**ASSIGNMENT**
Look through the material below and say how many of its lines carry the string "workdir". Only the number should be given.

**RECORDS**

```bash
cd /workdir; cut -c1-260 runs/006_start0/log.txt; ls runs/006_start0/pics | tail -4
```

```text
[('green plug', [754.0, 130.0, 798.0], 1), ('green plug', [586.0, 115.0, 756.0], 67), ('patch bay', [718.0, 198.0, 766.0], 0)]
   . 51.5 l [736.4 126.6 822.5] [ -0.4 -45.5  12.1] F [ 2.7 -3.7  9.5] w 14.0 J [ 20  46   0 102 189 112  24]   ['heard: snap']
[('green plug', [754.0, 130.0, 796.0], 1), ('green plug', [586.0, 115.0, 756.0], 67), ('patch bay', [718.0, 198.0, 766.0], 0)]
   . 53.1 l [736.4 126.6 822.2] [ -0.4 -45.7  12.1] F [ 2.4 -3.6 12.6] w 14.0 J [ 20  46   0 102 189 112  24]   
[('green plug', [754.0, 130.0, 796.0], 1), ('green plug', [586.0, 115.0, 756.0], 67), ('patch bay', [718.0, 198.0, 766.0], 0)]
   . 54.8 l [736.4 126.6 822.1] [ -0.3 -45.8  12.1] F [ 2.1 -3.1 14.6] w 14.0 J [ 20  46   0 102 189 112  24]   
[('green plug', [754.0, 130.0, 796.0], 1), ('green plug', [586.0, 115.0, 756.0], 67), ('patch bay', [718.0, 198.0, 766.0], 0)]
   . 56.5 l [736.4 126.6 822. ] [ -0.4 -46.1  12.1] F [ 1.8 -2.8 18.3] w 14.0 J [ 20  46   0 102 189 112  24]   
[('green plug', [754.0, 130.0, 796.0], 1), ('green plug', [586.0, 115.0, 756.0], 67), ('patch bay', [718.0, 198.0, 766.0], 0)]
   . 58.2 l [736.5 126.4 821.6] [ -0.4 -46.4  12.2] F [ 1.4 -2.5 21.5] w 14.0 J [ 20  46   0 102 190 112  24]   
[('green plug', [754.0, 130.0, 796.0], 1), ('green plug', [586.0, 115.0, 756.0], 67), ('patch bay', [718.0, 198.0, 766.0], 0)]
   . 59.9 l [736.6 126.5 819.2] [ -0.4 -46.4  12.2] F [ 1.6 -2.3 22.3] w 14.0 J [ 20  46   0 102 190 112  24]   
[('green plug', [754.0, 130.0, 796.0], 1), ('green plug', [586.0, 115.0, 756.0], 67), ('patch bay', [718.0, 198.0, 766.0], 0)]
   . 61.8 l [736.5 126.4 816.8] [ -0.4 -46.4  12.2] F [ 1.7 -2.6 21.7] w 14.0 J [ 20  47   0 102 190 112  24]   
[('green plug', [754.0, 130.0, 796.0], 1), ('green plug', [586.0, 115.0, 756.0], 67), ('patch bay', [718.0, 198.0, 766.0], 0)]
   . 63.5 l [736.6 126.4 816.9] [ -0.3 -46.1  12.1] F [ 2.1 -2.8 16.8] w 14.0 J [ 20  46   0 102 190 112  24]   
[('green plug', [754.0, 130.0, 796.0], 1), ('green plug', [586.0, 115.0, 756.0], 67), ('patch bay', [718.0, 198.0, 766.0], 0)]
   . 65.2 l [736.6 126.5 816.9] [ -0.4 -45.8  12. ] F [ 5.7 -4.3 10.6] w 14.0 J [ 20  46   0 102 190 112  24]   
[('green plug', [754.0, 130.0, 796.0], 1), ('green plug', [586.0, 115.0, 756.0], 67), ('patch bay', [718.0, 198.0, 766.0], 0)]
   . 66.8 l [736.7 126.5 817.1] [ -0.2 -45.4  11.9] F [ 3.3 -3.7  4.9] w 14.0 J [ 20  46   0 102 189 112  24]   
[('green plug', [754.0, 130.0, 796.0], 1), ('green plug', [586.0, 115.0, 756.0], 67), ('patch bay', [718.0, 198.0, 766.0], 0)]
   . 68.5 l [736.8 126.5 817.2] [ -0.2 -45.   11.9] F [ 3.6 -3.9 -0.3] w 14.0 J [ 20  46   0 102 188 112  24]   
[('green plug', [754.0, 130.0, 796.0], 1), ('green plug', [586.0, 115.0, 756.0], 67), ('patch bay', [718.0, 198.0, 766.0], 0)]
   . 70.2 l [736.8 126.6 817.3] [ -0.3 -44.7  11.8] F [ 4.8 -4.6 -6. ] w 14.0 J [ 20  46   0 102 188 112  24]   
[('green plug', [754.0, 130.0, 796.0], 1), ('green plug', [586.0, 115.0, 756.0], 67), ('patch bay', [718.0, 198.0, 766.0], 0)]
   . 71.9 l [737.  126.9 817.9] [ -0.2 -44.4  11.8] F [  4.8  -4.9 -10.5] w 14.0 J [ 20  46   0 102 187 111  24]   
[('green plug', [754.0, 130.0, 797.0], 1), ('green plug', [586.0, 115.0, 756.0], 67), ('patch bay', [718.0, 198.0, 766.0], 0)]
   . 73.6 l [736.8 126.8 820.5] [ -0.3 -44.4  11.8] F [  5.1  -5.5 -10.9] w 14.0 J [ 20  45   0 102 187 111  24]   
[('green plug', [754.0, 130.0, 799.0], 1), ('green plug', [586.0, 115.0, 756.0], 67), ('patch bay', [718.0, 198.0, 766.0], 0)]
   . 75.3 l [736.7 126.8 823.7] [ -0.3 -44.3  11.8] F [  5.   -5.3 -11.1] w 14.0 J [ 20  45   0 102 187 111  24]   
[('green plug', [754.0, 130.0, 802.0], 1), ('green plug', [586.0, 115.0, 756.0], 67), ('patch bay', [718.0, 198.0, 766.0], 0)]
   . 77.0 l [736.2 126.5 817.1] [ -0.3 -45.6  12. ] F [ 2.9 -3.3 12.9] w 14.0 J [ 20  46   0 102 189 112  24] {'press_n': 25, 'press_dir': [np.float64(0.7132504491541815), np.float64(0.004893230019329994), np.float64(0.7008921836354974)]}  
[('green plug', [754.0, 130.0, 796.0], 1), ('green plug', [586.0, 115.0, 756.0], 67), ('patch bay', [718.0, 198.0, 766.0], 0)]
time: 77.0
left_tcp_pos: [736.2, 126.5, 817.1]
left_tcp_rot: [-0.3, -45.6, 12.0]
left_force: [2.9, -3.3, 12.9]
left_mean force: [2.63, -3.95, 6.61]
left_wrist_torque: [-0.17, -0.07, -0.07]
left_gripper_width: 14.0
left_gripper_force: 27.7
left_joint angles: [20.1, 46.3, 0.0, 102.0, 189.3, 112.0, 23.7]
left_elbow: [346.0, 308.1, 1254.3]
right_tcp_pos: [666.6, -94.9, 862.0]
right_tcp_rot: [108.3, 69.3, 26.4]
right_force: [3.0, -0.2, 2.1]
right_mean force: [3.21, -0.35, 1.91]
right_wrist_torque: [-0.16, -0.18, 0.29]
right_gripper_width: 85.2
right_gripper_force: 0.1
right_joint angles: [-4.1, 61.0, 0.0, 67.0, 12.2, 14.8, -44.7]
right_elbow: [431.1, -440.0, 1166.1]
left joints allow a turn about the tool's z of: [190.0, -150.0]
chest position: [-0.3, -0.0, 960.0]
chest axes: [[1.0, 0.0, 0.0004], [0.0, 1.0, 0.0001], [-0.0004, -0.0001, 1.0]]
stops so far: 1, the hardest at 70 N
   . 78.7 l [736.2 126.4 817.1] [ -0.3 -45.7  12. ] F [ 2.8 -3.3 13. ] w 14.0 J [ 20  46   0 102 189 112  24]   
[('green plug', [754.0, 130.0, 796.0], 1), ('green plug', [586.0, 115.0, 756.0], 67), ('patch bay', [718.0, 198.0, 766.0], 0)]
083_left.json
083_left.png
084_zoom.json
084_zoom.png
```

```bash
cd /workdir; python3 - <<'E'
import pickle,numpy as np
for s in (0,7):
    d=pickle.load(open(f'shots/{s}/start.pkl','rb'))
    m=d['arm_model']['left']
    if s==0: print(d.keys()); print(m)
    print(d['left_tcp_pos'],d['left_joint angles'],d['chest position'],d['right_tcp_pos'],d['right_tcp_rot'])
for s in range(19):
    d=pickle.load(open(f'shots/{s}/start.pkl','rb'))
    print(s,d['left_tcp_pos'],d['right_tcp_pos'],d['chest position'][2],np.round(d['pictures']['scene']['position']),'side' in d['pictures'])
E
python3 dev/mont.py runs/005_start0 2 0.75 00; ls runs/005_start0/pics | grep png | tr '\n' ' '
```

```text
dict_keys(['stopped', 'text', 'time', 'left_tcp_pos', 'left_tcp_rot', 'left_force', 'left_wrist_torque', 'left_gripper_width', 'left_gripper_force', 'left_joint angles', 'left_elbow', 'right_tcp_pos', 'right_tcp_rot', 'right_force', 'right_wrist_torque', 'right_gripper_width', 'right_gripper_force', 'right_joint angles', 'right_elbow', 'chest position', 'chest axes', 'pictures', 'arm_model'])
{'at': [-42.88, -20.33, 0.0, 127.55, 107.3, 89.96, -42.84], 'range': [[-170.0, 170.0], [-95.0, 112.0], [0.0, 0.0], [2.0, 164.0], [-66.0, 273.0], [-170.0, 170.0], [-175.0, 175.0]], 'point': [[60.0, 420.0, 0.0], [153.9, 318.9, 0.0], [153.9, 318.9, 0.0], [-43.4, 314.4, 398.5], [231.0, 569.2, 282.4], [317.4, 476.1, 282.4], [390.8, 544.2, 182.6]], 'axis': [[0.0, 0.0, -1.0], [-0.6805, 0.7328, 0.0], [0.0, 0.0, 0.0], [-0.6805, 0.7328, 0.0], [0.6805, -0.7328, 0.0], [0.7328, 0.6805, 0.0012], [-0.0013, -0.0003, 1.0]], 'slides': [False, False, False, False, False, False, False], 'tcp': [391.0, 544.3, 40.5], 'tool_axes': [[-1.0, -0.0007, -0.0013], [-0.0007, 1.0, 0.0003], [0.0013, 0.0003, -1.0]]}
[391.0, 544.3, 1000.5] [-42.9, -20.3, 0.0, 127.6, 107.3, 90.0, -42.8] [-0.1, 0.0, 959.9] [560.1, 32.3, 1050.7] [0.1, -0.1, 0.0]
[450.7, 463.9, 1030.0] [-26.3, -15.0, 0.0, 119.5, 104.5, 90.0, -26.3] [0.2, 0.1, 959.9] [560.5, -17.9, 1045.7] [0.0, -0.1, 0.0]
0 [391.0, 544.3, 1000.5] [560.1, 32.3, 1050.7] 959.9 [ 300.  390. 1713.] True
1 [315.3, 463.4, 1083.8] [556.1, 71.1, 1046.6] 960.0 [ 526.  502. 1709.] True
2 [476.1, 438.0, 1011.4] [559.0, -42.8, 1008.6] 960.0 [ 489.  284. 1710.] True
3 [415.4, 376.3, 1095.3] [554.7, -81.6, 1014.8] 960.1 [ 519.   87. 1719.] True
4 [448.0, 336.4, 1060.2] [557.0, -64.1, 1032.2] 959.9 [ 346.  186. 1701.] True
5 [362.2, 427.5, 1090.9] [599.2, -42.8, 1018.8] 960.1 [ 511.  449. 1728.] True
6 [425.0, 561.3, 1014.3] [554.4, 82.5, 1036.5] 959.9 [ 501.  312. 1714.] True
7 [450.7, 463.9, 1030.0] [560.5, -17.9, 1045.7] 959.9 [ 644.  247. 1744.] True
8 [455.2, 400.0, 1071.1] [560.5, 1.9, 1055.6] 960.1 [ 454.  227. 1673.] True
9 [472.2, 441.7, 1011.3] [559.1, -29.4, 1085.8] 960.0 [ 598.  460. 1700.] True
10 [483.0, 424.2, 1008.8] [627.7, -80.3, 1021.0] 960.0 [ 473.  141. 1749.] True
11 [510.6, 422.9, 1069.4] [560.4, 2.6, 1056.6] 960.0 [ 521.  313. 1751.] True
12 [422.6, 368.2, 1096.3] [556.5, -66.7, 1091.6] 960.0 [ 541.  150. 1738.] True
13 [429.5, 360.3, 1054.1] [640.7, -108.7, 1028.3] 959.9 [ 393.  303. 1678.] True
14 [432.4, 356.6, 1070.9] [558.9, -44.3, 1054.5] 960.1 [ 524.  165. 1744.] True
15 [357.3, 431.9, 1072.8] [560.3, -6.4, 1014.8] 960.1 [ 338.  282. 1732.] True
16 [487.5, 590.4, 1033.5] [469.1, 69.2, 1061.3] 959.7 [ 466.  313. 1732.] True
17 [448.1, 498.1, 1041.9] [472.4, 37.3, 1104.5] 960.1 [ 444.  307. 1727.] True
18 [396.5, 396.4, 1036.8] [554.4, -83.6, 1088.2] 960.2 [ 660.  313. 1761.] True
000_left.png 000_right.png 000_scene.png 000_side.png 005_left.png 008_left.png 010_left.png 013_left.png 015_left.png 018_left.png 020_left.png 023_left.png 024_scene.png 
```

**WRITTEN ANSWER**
2